Differentiating the Logopenic and Nonfluent/Agrammatic Variants of Primary Progressive Aphasia by Selective Word Comprehension Impairment
Collin York, Christopher A. Olm, Sharon Ash, Katya Rascovsky & Murray Grossman
University of Pennsylvania Department of Neurology

This study aimed to characterize and investigate the basis for selective word class impairment in logopenic variant primary progressive aphasia (lvPPA) and nonfluent/agrammatic variant primary progressive aphasia (naPPA). Although both lvPPA and naPPA have relatively spared single word comprehension, naPPA may have action verb deficits. Subjects in 3 groups (lvPPA, naPPA, healthy controls) were given a two-alternative forced-choice lexical comprehension task. The task included verb triads (half motion verbs, half cognition verbs) and noun triads (half concrete nouns, half abstract nouns). For example, subjects were given a stimulus word such as ‘collect’, and then would have to match it with either ‘gather’ or ‘grab’. Subjects had MR imaging of their brains, which was followed by a voxel-based morphometry analysis of gray matter atrophy and a regression analysis relating motion verb accuracy to gray matter thickness. The authors found that subjects with naPPA performed worse than controls on motion verbs, and their motion verb performance correlated with grammatical comprehension and left inferior frontal atrophy. Subjects with lvPPA performed worse than controls on motion verbs and concrete nouns, and their motion verb performance correlated with category fluency and left inferior temporal and fusiform atrophy. The authors concluded that the impairment of motion verbs in naPPA was due to grammatical impairment as the left inferior frontal region is associated with grammatical processing. They hypothesized that the impairment of motion verbs in lvPPA may be related to the visual representation of motion verb knowledge, as it was associated with visual association cortex in the left inferior temporal and fusiform gyrus.

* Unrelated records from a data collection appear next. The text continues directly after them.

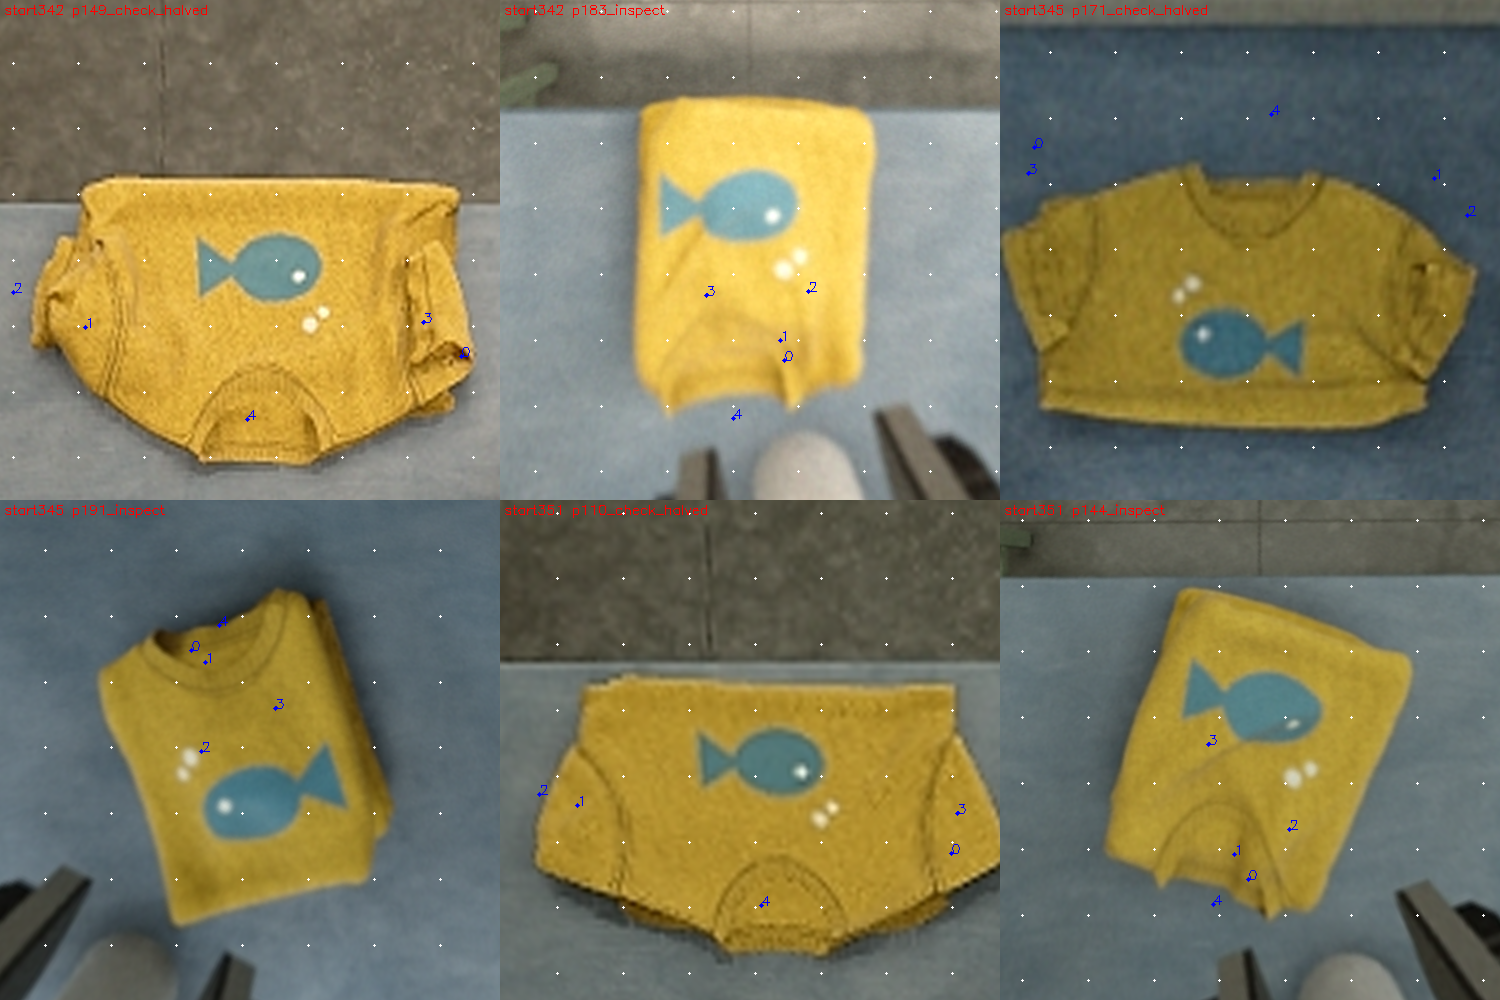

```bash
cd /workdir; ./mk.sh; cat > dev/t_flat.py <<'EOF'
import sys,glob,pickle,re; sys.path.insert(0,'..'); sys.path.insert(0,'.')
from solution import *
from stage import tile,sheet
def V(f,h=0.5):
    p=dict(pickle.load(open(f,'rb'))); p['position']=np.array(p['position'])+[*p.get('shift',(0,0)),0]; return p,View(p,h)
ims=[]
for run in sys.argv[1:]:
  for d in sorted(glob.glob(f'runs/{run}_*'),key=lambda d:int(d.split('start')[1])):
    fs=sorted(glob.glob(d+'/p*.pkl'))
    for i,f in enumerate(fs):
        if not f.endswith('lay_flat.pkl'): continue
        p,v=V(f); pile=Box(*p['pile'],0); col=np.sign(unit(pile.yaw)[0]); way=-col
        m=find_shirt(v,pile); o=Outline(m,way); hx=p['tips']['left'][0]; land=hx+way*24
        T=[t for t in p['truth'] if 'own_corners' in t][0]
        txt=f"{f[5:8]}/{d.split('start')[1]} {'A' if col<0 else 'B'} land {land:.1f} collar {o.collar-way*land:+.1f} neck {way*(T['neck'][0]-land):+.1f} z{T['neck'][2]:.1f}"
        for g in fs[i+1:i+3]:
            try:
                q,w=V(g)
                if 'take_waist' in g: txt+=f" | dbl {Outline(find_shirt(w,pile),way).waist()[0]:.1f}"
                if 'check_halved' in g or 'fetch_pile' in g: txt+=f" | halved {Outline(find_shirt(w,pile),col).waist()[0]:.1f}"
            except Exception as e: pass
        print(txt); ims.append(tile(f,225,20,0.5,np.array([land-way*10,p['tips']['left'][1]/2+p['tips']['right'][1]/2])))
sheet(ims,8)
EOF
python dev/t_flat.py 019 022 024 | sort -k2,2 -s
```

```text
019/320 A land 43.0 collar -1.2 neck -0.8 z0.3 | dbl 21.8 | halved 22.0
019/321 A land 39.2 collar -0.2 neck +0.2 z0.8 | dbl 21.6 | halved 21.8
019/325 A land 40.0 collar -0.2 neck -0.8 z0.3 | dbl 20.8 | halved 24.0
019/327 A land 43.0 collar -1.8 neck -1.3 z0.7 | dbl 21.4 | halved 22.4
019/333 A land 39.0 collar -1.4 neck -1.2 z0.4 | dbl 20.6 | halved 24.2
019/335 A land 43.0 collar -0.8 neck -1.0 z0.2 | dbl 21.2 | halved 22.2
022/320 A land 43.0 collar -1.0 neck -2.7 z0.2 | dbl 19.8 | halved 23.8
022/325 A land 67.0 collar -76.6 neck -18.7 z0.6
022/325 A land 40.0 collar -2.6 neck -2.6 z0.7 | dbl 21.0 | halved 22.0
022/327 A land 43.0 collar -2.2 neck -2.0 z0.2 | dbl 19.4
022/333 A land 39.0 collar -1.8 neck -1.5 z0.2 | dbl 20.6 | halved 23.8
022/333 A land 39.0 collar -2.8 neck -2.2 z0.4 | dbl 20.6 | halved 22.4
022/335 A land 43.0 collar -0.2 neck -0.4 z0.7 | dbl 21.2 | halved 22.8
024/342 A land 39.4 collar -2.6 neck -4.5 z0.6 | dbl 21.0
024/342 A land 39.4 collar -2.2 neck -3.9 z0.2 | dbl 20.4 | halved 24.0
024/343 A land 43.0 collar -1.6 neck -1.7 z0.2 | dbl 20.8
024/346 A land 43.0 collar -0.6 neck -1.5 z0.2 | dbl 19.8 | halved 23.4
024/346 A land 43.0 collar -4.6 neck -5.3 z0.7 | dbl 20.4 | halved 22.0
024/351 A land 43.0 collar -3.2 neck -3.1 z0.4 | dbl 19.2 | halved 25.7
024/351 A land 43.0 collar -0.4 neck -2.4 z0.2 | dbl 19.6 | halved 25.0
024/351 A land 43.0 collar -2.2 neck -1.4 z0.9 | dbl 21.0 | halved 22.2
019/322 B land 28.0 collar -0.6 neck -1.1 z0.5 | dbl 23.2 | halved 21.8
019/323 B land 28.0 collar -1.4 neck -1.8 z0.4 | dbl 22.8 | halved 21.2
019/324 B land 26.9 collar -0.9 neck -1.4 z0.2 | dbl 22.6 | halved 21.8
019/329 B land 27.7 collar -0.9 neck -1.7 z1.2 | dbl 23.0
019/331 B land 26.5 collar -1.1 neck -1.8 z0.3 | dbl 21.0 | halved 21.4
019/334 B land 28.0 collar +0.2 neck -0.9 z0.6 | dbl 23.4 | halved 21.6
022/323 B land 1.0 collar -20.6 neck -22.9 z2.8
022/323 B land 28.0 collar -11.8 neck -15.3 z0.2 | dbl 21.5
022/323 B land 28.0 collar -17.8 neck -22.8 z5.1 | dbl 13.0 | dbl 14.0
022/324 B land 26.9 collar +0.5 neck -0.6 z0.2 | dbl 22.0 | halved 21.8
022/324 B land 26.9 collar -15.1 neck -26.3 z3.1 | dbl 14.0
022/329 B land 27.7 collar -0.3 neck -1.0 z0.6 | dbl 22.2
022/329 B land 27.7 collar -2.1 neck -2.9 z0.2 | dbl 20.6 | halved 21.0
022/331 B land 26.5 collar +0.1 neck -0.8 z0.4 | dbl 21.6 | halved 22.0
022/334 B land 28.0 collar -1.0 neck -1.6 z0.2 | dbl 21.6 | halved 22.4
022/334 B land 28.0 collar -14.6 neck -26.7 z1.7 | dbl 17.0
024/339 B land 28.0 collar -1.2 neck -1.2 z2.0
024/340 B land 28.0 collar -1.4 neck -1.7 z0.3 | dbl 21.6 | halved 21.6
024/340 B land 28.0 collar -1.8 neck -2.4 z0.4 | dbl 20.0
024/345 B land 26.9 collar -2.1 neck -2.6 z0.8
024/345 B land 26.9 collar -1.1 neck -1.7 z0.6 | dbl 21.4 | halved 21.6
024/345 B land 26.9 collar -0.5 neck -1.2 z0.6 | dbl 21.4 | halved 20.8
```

During the discussion of this paper it was noted that the stroke literature has revealed that lesions of the left inferior frontal lobe cause a Broca’s aphasia. Similar to naPPA, Broca’s aphasia is characterized by impaired fluency, and impairment in the expression and comprehension of syntax. Verbs predicate syntax and dysfunction of the left inferior frontal lobe, as in naPPA, may lead to impairment of the comprehension of syntax as well as verb knowledge. In contrast, the stroke literature has revealed that lesions to the posterior temporal lobe cause a Wernicke’s aphasia, which includes impaired comprehension of nouns and verbs due to destruction of the input lexicon. Subjects with lvPPA may have dysfunction of their input lexicon leading toimpaired performance on nouns and verbs. Alternatively visual imagery may also be important for the comprehension of nouns and verbs which is supported by the association with the visual association cortex seen in this study.